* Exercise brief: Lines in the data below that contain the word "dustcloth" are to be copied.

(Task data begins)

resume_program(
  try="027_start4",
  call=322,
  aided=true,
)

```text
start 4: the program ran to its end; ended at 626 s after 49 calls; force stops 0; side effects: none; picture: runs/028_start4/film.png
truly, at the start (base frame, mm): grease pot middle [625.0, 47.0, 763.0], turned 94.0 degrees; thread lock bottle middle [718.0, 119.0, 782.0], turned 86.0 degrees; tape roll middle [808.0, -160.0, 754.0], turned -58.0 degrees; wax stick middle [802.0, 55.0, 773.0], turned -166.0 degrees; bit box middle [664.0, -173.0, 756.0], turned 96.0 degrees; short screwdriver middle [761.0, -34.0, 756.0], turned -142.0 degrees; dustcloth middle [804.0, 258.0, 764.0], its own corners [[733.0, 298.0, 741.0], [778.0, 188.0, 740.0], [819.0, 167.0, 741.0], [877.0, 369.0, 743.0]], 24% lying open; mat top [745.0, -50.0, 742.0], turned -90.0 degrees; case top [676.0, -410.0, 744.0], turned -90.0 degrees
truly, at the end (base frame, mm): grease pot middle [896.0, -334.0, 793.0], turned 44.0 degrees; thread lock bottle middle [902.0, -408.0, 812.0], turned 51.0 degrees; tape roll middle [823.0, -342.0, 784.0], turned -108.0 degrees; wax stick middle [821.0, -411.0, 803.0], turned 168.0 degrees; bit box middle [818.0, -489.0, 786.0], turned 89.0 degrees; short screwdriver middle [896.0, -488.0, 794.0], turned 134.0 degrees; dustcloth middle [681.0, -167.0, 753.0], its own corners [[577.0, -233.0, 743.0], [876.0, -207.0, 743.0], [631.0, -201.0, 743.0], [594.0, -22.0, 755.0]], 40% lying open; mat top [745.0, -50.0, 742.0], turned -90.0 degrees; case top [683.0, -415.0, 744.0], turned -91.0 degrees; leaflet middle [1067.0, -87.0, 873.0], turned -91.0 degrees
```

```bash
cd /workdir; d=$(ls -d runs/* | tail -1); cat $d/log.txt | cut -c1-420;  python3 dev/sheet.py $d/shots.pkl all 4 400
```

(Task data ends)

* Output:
truly, at the start (base frame, mm): grease pot middle [625.0, 47.0, 763.0], turned 94.0 degrees; thread lock bottle middle [718.0, 119.0, 782.0], turned 86.0 degrees; tape roll middle [808.0, -160.0, 754.0], turned -58.0 degrees; wax stick middle [802.0, 55.0, 773.0], turned -166.0 degrees; bit box middle [664.0, -173.0, 756.0], turned 96.0 degrees; short screwdriver middle [761.0, -34.0, 756.0], turned -142.0 degrees; dustcloth middle [804.0, 258.0, 764.0], its own corners [[733.0, 298.0, 741.0], [778.0, 188.0, 740.0], [819.0, 167.0, 741.0], [877.0, 369.0, 743.0]], 24% lying open; mat top [745.0, -50.0, 742.0], turned -90.0 degrees; case top [676.0, -410.0, 744.0], turned -90.0 degrees
truly, at the end (base frame, mm): grease pot middle [896.0, -334.0, 793.0], turned 44.0 degrees; thread lock bottle middle [902.0, -408.0, 812.0], turned 51.0 degrees; tape roll middle [823.0, -342.0, 784.0], turned -108.0 degrees; wax stick middle [821.0, -411.0, 803.0], turned 168.0 degrees; bit box middle [818.0, -489.0, 786.0], turned 89.0 degrees; short screwdriver middle [896.0, -488.0, 794.0], turned 134.0 degrees; dustcloth middle [681.0, -167.0, 753.0], its own corners [[577.0, -233.0, 743.0], [876.0, -207.0, 743.0], [631.0, -201.0, 743.0], [594.0, -22.0, 755.0]], 40% lying open; mat top [745.0, -50.0, 742.0], turned -90.0 degrees; case top [683.0, -415.0, 744.0], turned -91.0 degrees; leaflet middle [1067.0, -87.0, 873.0], turned -91.0 degrees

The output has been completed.